Dans les faits, l’absentéisme n’a rien d’une simple statistique figée. Les entreprises persistent à chercher la bonne mesure, à traquer des tendances, mais la réalité s’échappe derrière les chiffres. Sur ce point, toute tentative de calcul précis de l’absentéisme professionnel en France se heurte à la diversité des méthodes et des contextes. Thierry Rousseau, porte-voix du réseau ANACT, invite à la prudence : selon lui, les chiffres qui évoquent plus de 17 jours d’absence sur une année ne concernent en vérité que les congés prolongés et amalgament des sources trop variées pour traduire la situation globale.

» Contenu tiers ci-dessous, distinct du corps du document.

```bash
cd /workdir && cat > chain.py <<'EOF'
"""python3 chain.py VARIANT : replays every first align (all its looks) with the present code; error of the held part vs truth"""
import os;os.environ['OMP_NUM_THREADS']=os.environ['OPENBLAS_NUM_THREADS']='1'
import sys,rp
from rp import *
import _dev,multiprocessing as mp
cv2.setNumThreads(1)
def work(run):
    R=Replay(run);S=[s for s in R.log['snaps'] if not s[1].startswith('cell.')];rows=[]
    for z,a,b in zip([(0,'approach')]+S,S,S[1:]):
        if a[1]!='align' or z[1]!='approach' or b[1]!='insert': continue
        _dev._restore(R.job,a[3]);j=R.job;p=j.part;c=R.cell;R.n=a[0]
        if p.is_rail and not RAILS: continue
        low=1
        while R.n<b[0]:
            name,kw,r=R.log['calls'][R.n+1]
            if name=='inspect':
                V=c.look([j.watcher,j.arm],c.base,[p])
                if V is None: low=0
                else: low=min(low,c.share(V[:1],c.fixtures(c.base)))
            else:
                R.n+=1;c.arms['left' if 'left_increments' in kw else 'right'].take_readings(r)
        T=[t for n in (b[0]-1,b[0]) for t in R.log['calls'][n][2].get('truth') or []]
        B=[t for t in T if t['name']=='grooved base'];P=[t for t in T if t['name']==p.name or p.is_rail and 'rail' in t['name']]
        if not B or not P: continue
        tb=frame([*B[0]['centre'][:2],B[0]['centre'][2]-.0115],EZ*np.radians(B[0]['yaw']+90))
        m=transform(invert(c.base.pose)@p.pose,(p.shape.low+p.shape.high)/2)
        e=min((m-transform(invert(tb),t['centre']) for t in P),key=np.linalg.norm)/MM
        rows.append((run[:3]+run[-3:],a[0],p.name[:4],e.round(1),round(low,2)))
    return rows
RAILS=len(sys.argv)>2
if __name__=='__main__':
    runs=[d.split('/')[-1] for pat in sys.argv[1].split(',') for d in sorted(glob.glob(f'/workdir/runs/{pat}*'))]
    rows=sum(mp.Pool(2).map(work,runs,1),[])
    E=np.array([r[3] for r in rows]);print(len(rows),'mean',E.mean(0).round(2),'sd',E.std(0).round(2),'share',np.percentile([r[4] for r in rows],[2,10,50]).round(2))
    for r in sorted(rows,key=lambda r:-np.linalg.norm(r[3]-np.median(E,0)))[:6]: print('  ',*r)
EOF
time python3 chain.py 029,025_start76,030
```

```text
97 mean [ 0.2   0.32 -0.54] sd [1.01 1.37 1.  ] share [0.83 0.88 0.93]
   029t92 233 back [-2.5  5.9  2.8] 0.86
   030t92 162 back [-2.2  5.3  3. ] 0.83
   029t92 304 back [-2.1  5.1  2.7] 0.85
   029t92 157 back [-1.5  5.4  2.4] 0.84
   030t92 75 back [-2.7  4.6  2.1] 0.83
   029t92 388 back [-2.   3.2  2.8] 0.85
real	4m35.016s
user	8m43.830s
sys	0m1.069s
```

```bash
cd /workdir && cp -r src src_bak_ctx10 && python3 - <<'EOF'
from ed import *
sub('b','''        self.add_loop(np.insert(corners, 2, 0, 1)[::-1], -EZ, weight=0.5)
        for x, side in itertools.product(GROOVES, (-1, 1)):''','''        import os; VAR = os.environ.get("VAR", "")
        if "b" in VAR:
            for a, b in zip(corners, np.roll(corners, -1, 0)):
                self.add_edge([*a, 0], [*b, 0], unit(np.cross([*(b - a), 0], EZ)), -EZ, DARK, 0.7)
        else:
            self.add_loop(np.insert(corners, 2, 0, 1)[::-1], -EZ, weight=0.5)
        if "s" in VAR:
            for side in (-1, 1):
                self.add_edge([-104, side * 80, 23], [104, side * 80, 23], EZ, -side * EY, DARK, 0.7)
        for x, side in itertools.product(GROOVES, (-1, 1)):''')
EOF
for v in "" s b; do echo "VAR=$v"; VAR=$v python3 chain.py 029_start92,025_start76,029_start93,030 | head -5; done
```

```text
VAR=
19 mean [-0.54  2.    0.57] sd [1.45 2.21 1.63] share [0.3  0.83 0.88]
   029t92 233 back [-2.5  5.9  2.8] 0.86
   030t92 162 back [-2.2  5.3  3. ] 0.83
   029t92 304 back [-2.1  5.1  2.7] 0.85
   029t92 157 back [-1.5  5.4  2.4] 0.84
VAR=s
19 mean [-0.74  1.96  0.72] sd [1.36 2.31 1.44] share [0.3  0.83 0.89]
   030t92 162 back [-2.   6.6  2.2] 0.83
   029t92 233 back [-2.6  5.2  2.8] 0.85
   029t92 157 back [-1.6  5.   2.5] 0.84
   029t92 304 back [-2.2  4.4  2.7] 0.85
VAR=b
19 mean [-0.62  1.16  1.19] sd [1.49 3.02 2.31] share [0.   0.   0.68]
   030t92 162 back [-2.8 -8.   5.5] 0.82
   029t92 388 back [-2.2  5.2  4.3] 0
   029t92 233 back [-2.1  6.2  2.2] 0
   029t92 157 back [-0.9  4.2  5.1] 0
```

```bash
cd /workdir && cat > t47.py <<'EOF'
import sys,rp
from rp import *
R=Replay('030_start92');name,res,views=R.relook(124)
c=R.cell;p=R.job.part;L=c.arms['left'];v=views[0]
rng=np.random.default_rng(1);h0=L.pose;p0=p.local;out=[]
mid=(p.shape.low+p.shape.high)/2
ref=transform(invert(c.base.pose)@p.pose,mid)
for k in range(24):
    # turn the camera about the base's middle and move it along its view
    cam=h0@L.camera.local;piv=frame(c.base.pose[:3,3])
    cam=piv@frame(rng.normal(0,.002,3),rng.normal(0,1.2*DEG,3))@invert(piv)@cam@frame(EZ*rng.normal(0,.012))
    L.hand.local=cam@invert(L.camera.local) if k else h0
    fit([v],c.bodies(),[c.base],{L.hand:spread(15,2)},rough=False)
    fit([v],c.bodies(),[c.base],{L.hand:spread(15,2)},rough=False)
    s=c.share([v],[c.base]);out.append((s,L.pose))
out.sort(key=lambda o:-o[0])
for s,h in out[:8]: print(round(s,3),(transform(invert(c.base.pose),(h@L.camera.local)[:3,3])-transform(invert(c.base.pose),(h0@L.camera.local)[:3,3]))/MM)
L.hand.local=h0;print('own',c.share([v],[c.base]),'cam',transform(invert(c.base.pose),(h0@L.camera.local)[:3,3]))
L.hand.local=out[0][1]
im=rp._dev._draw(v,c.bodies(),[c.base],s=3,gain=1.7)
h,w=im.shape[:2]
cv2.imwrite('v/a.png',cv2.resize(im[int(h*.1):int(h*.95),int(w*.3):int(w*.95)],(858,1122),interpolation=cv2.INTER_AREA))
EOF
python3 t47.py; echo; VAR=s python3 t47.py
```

Des chiffres parfois trompeurs
La fraude à l’absence existe, mais elle reste loin des fantasmes. La réalité du terrain oblige à bien connaître les règles de chaque convention et la spécificité de chaque poste : accuser trop vite expose surtout à l’erreur. En cas de doute sérieux sur l’absence d’un salarié, un contrôle médical s’impose parfois, pour lever toute ambiguïté sans pour autant stigmatiser.
Dépasser les soupçons systématiques permet d’aller au fond du problème. Certaines équipes RH choisissent de déployer des tableaux de bord précis : cet outil permet d’objectiver l’impact des absences répétées, d’identifier les collaborateurs concernés et d’analyser le contexte. Les raisons sont multiples : baisse de motivation, tension collective, surcharge mal absorbée ou difficultés à gérer la pression. Voilà pourquoi chaque absence mérite d’être examinée au cas par cas, sans jugement hâtif.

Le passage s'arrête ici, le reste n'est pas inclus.